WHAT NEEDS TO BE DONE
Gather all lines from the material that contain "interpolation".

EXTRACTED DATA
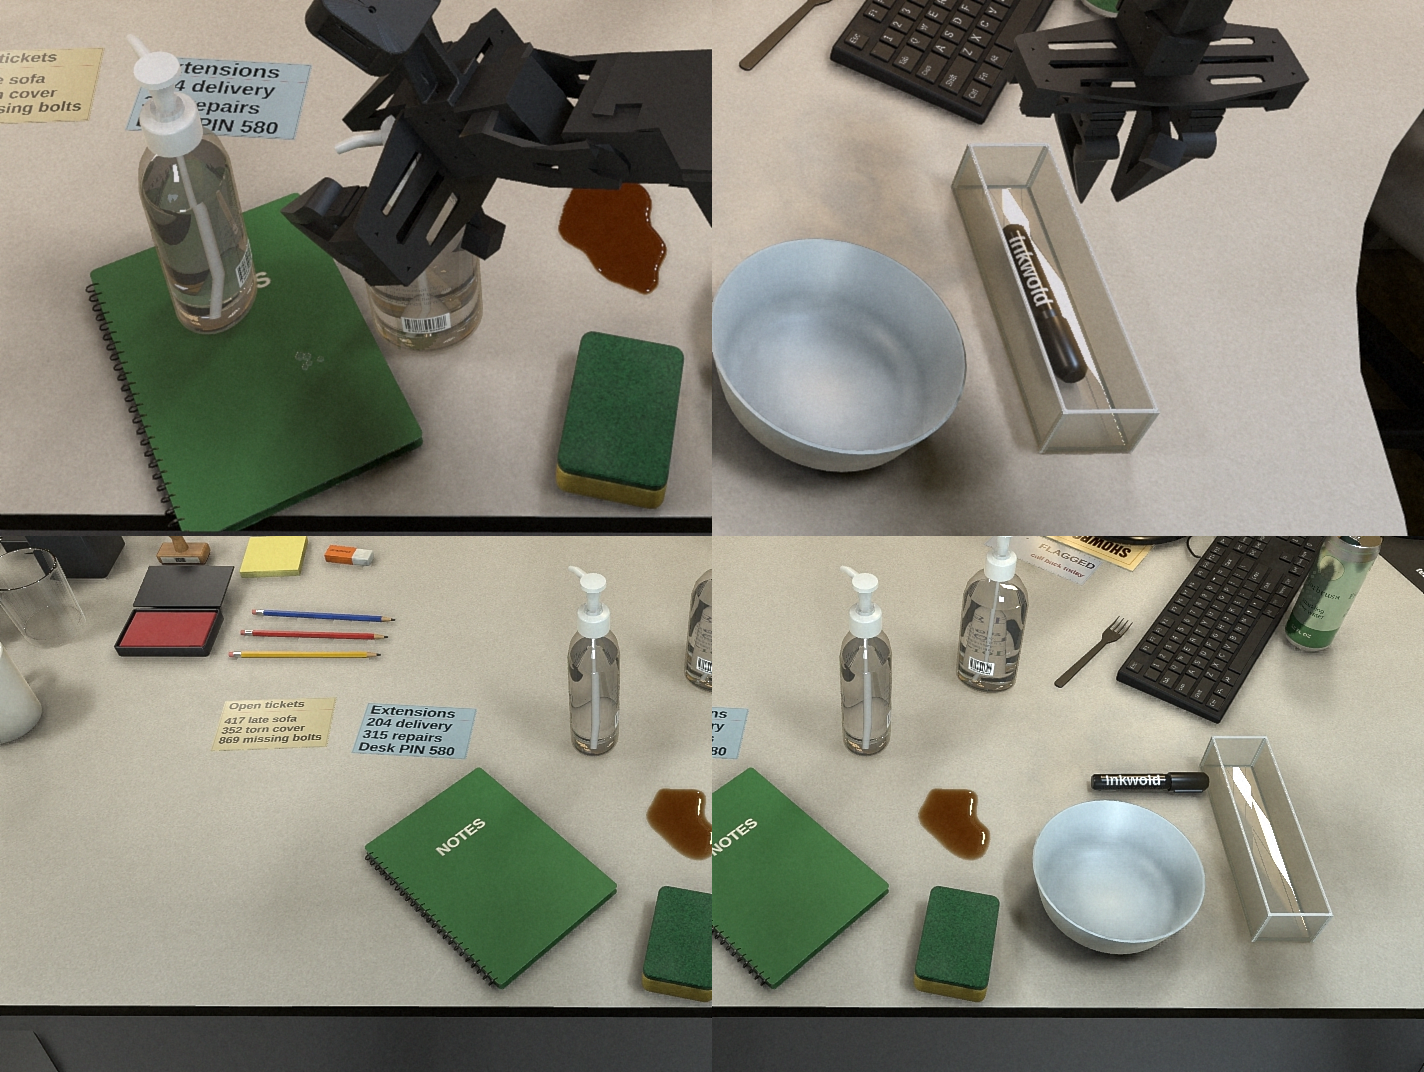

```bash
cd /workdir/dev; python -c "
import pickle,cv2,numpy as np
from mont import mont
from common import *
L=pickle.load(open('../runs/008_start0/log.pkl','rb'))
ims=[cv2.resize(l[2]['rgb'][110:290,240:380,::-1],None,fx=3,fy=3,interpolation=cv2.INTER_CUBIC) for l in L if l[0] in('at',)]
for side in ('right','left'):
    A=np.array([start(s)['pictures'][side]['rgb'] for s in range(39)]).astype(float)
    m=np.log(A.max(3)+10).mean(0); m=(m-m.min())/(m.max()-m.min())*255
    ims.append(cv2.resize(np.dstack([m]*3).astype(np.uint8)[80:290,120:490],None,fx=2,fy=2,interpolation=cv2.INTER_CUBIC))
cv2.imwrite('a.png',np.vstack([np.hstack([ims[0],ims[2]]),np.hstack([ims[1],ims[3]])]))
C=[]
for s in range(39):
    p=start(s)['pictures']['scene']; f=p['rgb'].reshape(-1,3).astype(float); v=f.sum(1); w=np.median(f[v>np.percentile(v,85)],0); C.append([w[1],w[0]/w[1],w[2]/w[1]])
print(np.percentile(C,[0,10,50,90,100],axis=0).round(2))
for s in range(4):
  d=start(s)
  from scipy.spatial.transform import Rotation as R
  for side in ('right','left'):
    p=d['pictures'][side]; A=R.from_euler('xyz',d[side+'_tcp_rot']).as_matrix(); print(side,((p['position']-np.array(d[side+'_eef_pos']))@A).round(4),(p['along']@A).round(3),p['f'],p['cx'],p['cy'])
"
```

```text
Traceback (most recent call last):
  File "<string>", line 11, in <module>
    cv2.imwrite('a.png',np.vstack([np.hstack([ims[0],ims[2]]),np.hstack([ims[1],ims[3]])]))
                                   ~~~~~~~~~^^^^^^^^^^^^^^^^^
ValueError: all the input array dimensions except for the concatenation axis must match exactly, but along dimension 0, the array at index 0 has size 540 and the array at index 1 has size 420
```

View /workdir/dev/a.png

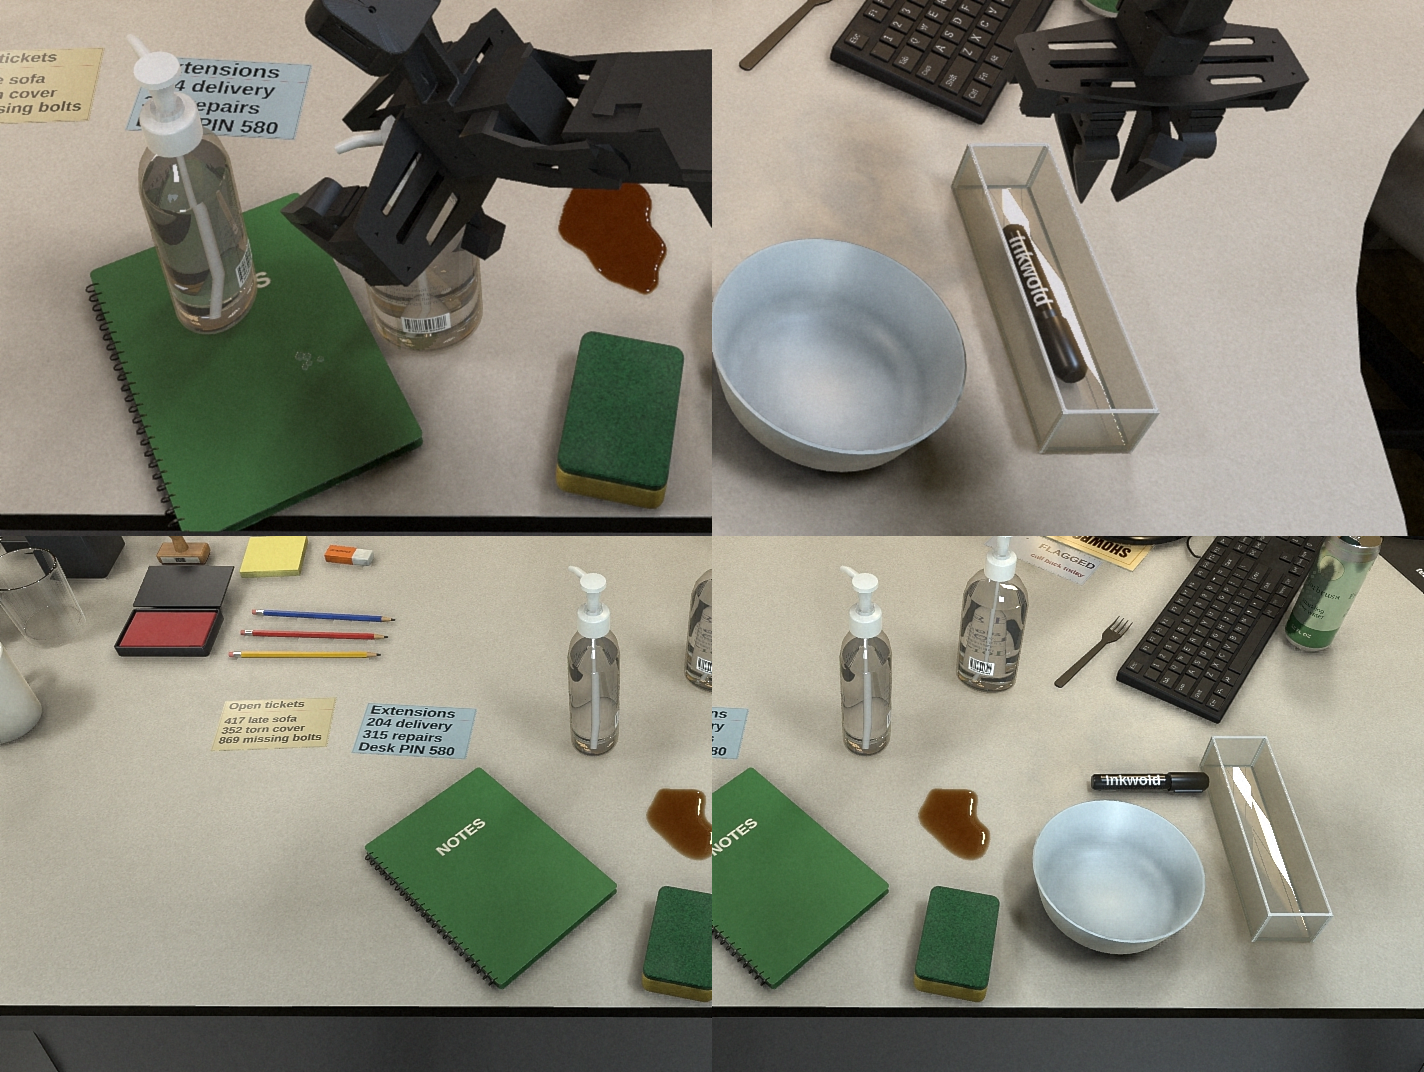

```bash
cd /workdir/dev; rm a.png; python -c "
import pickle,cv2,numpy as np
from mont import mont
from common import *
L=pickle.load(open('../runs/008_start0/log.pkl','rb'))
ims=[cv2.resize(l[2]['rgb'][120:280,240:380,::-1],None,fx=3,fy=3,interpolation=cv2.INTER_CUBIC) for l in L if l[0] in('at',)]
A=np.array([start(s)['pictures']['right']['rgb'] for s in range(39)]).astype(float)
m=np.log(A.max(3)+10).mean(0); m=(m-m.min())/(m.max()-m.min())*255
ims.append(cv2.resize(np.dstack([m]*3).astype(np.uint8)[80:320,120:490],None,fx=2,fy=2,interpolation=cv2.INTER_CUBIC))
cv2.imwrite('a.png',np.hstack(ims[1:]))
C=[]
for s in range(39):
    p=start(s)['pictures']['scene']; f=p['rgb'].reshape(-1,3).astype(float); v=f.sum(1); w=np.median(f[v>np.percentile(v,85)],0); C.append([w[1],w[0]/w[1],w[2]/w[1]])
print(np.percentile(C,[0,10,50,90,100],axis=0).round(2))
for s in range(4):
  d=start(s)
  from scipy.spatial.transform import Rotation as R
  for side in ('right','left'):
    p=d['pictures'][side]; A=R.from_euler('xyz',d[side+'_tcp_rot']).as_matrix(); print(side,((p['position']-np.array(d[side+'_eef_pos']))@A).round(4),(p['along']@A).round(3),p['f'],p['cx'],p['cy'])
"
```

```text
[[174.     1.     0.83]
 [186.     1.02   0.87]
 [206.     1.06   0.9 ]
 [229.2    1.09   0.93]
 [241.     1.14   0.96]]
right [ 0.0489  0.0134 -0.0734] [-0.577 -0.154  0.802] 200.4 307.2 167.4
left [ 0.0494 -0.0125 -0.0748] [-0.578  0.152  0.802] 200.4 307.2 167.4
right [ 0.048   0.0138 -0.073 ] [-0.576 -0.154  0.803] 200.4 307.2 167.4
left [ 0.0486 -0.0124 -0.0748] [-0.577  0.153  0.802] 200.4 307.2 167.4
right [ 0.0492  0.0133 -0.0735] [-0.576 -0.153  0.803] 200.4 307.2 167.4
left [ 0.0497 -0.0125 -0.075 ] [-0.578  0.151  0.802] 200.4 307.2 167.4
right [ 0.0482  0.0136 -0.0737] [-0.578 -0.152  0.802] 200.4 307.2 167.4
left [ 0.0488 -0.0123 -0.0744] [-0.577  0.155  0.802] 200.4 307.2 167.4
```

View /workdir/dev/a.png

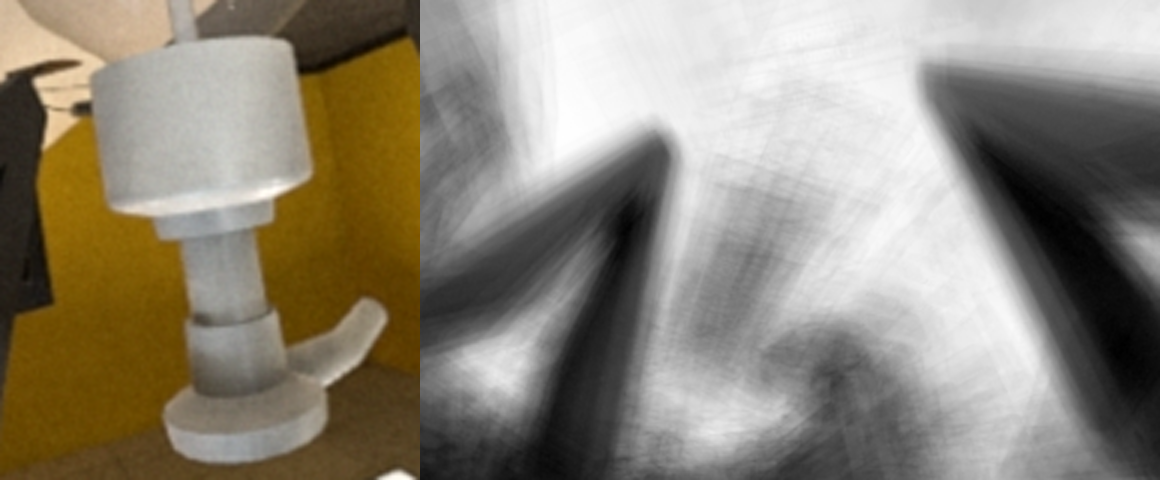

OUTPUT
ims=[cv2.resize(l[2]['rgb'][110:290,240:380,::-1],None,fx=3,fy=3,interpolation=cv2.INTER_CUBIC) for l in L if l[0] in('at',)]
    ims.append(cv2.resize(np.dstack([m]*3).astype(np.uint8)[80:290,120:490],None,fx=2,fy=2,interpolation=cv2.INTER_CUBIC))
ims=[cv2.resize(l[2]['rgb'][120:280,240:380,::-1],None,fx=3,fy=3,interpolation=cv2.INTER_CUBIC) for l in L if l[0] in('at',)]
ims.append(cv2.resize(np.dstack([m]*3).astype(np.uint8)[80:320,120:490],None,fx=2,fy=2,interpolation=cv2.INTER_CUBIC))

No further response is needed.